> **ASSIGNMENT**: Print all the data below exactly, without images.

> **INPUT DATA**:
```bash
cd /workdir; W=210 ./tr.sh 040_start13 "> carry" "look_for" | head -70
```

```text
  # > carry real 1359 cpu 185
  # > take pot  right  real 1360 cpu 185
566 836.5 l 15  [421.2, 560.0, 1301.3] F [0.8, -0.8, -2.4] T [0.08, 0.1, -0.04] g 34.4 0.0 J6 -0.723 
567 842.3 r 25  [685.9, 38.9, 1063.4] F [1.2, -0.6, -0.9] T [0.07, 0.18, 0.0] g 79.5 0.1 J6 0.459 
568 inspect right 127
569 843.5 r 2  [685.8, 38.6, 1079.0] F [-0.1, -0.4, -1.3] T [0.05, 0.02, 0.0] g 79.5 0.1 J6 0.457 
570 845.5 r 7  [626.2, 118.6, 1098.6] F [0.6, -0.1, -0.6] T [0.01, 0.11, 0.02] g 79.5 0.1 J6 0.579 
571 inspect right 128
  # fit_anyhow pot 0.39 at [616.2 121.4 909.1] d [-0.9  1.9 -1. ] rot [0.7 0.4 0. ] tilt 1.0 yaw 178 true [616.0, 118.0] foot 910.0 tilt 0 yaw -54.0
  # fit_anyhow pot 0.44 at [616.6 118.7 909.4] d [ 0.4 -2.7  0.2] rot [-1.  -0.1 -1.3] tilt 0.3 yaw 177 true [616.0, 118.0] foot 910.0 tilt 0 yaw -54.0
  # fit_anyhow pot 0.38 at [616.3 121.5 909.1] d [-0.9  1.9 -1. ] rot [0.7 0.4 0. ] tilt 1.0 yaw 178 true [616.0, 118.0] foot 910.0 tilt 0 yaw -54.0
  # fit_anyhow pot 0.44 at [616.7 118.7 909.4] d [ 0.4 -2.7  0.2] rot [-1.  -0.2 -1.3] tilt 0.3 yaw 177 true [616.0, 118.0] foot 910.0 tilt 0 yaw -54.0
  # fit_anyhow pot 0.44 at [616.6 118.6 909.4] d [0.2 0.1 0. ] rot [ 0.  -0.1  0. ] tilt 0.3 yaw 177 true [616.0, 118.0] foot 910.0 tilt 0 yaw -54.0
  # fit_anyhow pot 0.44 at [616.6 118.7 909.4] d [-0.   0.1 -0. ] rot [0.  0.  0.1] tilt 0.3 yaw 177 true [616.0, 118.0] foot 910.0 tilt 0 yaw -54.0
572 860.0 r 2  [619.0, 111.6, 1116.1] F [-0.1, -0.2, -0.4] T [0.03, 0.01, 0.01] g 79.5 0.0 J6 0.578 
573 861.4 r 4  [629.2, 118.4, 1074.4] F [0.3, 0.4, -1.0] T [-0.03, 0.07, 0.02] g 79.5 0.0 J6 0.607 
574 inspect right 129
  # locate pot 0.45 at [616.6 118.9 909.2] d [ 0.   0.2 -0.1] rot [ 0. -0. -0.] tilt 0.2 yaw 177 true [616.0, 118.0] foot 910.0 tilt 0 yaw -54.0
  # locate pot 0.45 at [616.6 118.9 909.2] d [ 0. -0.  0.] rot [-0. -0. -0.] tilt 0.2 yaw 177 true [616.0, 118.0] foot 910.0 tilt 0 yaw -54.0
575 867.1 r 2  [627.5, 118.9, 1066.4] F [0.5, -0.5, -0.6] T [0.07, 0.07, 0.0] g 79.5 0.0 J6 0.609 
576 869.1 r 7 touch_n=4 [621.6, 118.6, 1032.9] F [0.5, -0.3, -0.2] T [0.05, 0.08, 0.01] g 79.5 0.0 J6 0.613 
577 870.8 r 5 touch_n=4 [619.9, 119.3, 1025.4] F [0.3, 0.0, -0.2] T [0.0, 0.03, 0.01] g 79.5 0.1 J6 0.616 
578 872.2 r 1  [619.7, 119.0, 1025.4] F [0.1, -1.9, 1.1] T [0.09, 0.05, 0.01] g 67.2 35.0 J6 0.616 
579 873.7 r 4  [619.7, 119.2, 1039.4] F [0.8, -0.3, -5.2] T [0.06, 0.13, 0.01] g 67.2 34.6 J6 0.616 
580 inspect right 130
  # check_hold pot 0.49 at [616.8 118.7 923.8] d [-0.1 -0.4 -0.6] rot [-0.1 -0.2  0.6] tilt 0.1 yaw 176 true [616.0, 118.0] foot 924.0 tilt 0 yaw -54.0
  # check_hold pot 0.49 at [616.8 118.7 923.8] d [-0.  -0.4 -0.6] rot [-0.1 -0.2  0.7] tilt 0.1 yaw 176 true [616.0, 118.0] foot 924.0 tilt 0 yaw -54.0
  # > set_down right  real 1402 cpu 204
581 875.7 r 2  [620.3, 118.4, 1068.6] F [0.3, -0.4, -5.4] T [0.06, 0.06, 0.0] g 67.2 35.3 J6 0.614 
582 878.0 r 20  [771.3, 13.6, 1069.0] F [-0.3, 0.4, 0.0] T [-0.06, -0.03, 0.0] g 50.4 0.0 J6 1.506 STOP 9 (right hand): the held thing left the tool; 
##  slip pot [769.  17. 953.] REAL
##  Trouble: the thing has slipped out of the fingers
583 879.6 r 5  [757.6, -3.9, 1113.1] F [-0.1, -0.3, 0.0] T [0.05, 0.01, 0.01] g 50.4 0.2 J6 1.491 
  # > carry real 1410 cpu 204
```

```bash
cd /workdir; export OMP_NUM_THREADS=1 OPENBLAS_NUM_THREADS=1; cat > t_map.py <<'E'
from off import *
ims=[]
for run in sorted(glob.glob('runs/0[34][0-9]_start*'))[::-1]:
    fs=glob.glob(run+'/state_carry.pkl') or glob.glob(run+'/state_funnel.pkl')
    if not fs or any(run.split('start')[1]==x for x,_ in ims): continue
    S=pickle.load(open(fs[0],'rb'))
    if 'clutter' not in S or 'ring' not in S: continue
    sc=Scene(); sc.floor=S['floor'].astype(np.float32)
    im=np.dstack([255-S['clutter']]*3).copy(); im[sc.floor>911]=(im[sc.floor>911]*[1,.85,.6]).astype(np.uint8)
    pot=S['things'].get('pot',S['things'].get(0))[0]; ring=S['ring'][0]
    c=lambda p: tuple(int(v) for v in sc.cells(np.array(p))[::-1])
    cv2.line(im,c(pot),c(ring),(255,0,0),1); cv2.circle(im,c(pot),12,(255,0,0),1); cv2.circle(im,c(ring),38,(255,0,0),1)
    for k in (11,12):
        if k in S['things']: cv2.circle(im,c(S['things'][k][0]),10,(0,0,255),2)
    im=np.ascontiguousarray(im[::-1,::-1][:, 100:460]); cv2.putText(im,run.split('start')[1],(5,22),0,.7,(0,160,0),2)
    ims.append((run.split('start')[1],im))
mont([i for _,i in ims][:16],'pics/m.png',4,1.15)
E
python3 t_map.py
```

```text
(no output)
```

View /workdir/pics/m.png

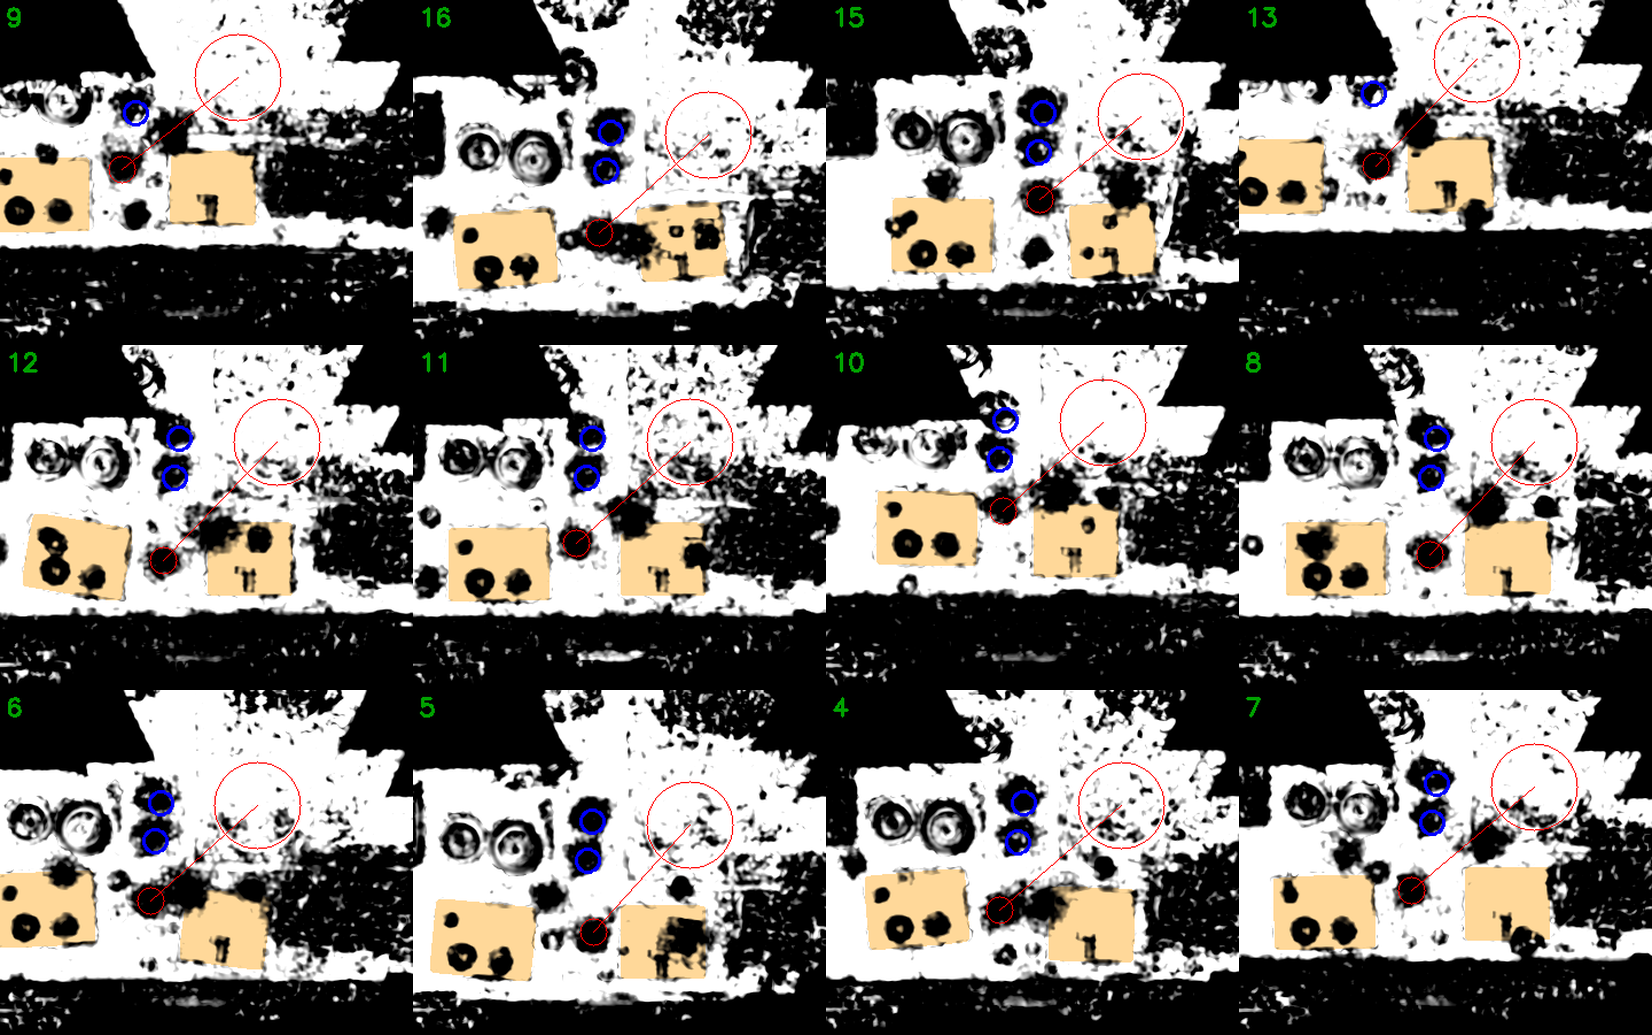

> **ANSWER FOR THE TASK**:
```bash
cd /workdir; W=210 ./tr.sh 040_start13 "> carry" "look_for" | head -70
```

```text
  # > carry real 1359 cpu 185
  # > take pot  right  real 1360 cpu 185
566 836.5 l 15  [421.2, 560.0, 1301.3] F [0.8, -0.8, -2.4] T [0.08, 0.1, -0.04] g 34.4 0.0 J6 -0.723 
567 842.3 r 25  [685.9, 38.9, 1063.4] F [1.2, -0.6, -0.9] T [0.07, 0.18, 0.0] g 79.5 0.1 J6 0.459 
568 inspect right 127
569 843.5 r 2  [685.8, 38.6, 1079.0] F [-0.1, -0.4, -1.3] T [0.05, 0.02, 0.0] g 79.5 0.1 J6 0.457 
570 845.5 r 7  [626.2, 118.6, 1098.6] F [0.6, -0.1, -0.6] T [0.01, 0.11, 0.02] g 79.5 0.1 J6 0.579 
571 inspect right 128
  # fit_anyhow pot 0.39 at [616.2 121.4 909.1] d [-0.9  1.9 -1. ] rot [0.7 0.4 0. ] tilt 1.0 yaw 178 true [616.0, 118.0] foot 910.0 tilt 0 yaw -54.0
  # fit_anyhow pot 0.44 at [616.6 118.7 909.4] d [ 0.4 -2.7  0.2] rot [-1.  -0.1 -1.3] tilt 0.3 yaw 177 true [616.0, 118.0] foot 910.0 tilt 0 yaw -54.0
  # fit_anyhow pot 0.38 at [616.3 121.5 909.1] d [-0.9  1.9 -1. ] rot [0.7 0.4 0. ] tilt 1.0 yaw 178 true [616.0, 118.0] foot 910.0 tilt 0 yaw -54.0
  # fit_anyhow pot 0.44 at [616.7 118.7 909.4] d [ 0.4 -2.7  0.2] rot [-1.  -0.2 -1.3] tilt 0.3 yaw 177 true [616.0, 118.0] foot 910.0 tilt 0 yaw -54.0
  # fit_anyhow pot 0.44 at [616.6 118.6 909.4] d [0.2 0.1 0. ] rot [ 0.  -0.1  0. ] tilt 0.3 yaw 177 true [616.0, 118.0] foot 910.0 tilt 0 yaw -54.0
  # fit_anyhow pot 0.44 at [616.6 118.7 909.4] d [-0.   0.1 -0. ] rot [0.  0.  0.1] tilt 0.3 yaw 177 true [616.0, 118.0] foot 910.0 tilt 0 yaw -54.0
572 860.0 r 2  [619.0, 111.6, 1116.1] F [-0.1, -0.2, -0.4] T [0.03, 0.01, 0.01] g 79.5 0.0 J6 0.578 
573 861.4 r 4  [629.2, 118.4, 1074.4] F [0.3, 0.4, -1.0] T [-0.03, 0.07, 0.02] g 79.5 0.0 J6 0.607 
574 inspect right 129
  # locate pot 0.45 at [616.6 118.9 909.2] d [ 0.   0.2 -0.1] rot [ 0. -0. -0.] tilt 0.2 yaw 177 true [616.0, 118.0] foot 910.0 tilt 0 yaw -54.0
  # locate pot 0.45 at [616.6 118.9 909.2] d [ 0. -0.  0.] rot [-0. -0. -0.] tilt 0.2 yaw 177 true [616.0, 118.0] foot 910.0 tilt 0 yaw -54.0
575 867.1 r 2  [627.5, 118.9, 1066.4] F [0.5, -0.5, -0.6] T [0.07, 0.07, 0.0] g 79.5 0.0 J6 0.609 
576 869.1 r 7 touch_n=4 [621.6, 118.6, 1032.9] F [0.5, -0.3, -0.2] T [0.05, 0.08, 0.01] g 79.5 0.0 J6 0.613 
577 870.8 r 5 touch_n=4 [619.9, 119.3, 1025.4] F [0.3, 0.0, -0.2] T [0.0, 0.03, 0.01] g 79.5 0.1 J6 0.616 
578 872.2 r 1  [619.7, 119.0, 1025.4] F [0.1, -1.9, 1.1] T [0.09, 0.05, 0.01] g 67.2 35.0 J6 0.616 
579 873.7 r 4  [619.7, 119.2, 1039.4] F [0.8, -0.3, -5.2] T [0.06, 0.13, 0.01] g 67.2 34.6 J6 0.616 
580 inspect right 130
  # check_hold pot 0.49 at [616.8 118.7 923.8] d [-0.1 -0.4 -0.6] rot [-0.1 -0.2  0.6] tilt 0.1 yaw 176 true [616.0, 118.0] foot 924.0 tilt 0 yaw -54.0
  # check_hold pot 0.49 at [616.8 118.7 923.8] d [-0.  -0.4 -0.6] rot [-0.1 -0.2  0.7] tilt 0.1 yaw 176 true [616.0, 118.0] foot 924.0 tilt 0 yaw -54.0
  # > set_down right  real 1402 cpu 204
581 875.7 r 2  [620.3, 118.4, 1068.6] F [0.3, -0.4, -5.4] T [0.06, 0.06, 0.0] g 67.2 35.3 J6 0.614 
582 878.0 r 20  [771.3, 13.6, 1069.0] F [-0.3, 0.4, 0.0] T [-0.06, -0.03, 0.0] g 50.4 0.0 J6 1.506 STOP 9 (right hand): the held thing left the tool; 
##  slip pot [769.  17. 953.] REAL
##  Trouble: the thing has slipped out of the fingers
583 879.6 r 5  [757.6, -3.9, 1113.1] F [-0.1, -0.3, 0.0] T [0.05, 0.01, 0.01] g 50.4 0.2 J6 1.491 
  # > carry real 1410 cpu 204
```

```bash
cd /workdir; export OMP_NUM_THREADS=1 OPENBLAS_NUM_THREADS=1; cat > t_map.py <<'E'
from off import *
ims=[]
for run in sorted(glob.glob('runs/0[34][0-9]_start*'))[::-1]:
    fs=glob.glob(run+'/state_carry.pkl') or glob.glob(run+'/state_funnel.pkl')
    if not fs or any(run.split('start')[1]==x for x,_ in ims): continue
    S=pickle.load(open(fs[0],'rb'))
    if 'clutter' not in S or 'ring' not in S: continue
    sc=Scene(); sc.floor=S['floor'].astype(np.float32)
    im=np.dstack([255-S['clutter']]*3).copy(); im[sc.floor>911]=(im[sc.floor>911]*[1,.85,.6]).astype(np.uint8)
    pot=S['things'].get('pot',S['things'].get(0))[0]; ring=S['ring'][0]
    c=lambda p: tuple(int(v) for v in sc.cells(np.array(p))[::-1])
    cv2.line(im,c(pot),c(ring),(255,0,0),1); cv2.circle(im,c(pot),12,(255,0,0),1); cv2.circle(im,c(ring),38,(255,0,0),1)
    for k in (11,12):
        if k in S['things']: cv2.circle(im,c(S['things'][k][0]),10,(0,0,255),2)
    im=np.ascontiguousarray(im[::-1,::-1][:, 100:460]); cv2.putText(im,run.split('start')[1],(5,22),0,.7,(0,160,0),2)
    ims.append((run.split('start')[1],im))
mont([i for _,i in ims][:16],'pics/m.png',4,1.15)
E
python3 t_map.py
```

```text
(no output)
```

View /workdir/pics/m.png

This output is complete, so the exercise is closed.